How to Innovate – part three: the Subtraction technique

A supermarket without packaging materials, a vacuum cleaner without a bag, alcohol-free beer or tape that does not use glue. Once ridiculous ideas… and each one of them turned out to be hugely successful.

In this short blog series, I will share some of the most powerful thinking techniques to develop new products and services. In this second article: the Subtraction technique. 

How to use the Subtraction technique to generate innovative new product ideas:

Step 1. List the key components of your product or service

Write down every component you can think of.

Step 2. Pick one component and imagine eliminating it

Remove one key component of your product or service. If removing the whole component doesn’t work, you can also choose to remove one of the functions or features of this component. Don’t be too quick to consider removing a whole component impossible though, give it some serious consideration. In our experience, almost any component can be removed, regardless of how ‘essential’ it may seem initially.

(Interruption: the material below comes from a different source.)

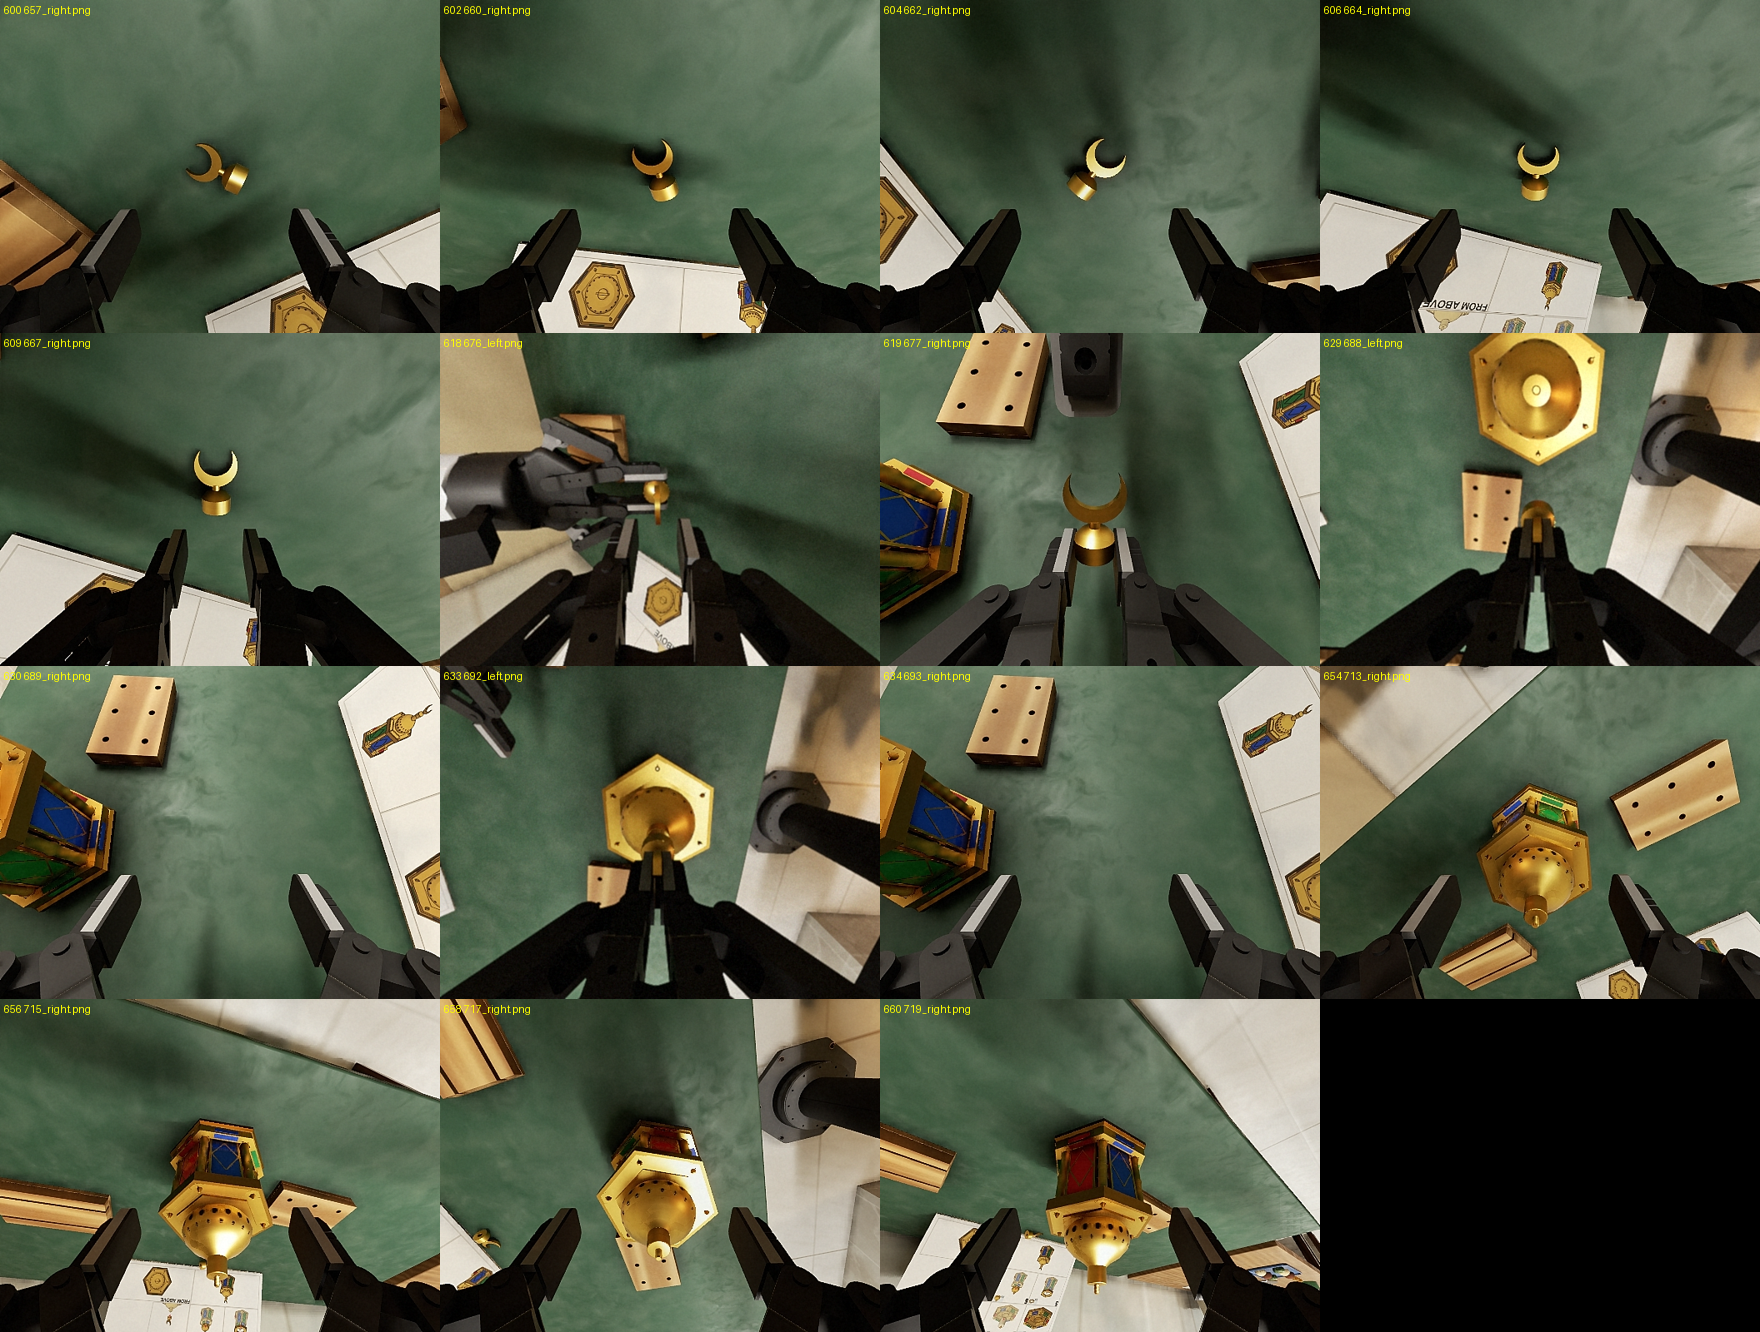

In some situations, removing a function can be even more radical than removing the component altogether. Removing a key component (e.g. beds from a hotel) or ‘merely’ a function (e.g. the possibility to lie down and sleep in the hotel) might seem quite similar at first. However, these different subtractions can lead to wildly different situations. In a hotel without beds, sleeping can still be an option. For instance, you could replace the beds with hammocks, sleeping bags, couches or air mattresses. When you remove the possibility to lie down and sleep, however, you are forced to look at your hotel in a completely different light. You might imagine a hotel for people who need a quiet place to work without disruptions, a party hotel or a ‘dummy’ hotel to train hotel staff.

Step 3. Visualise the product or service without the key component you eliminated

Imagine what the new situation would look like. It might seem crazy, but take a moment to visualise it regardless.

Step 4. Identify potential benefits and value

Ask yourself; what would be the benefits of this new situation? Who would be interested in it? When would this be valuable? (Or: how can this help me solve my problem?)

A pub without alcohol, for instance, might be interesting for people who don’t drink and dislike spending their night between drunkards, for people who are trying to resist the temptation (recovering alcoholics) or for minors who are not yet allowed to buy alcohol.

Step 5. Try replacing the function

If you see value in removing a component, see if you can replace the function of this component. Try to find the replacement within reach. For instance, when reimagining an anaesthesia machine, engineers imagined what it would look like without the screen they all considered essential. It would be cheaper, lighter, more mobile and it would require less power. So removing the screen clearly could be beneficial. The engineers looked for ways to replace the function of the screen (seeing the vitals of the patient) and quickly realised that they could send the patient data directly to the main monitor that’s already present in the operating room.

Step 6. Turn your idea into a valuable new product or service

How can you realise the idea? Can you implement the changes directly? Or does the idea need some tinkering to make it feasible? If your idea isn’t feasible right away, can you refine the idea to make it more viable?

Some innovative examples of products that subtracted an ‘essential’ element:

An ATM without cash

A children’s book with no pictures

Tyres without air 

Systematic Inventive Thinking

The Subtraction Technique is one of the creative thinking techniques that form the basis of the innovation method called Systematic Inventive Thinking (SIT). For more on this powerful innovation method, I highly recommend the book ‘Inside the box‘ by Drew Boyd and Jacob Goldenberg. The content of this article is largely based on this book.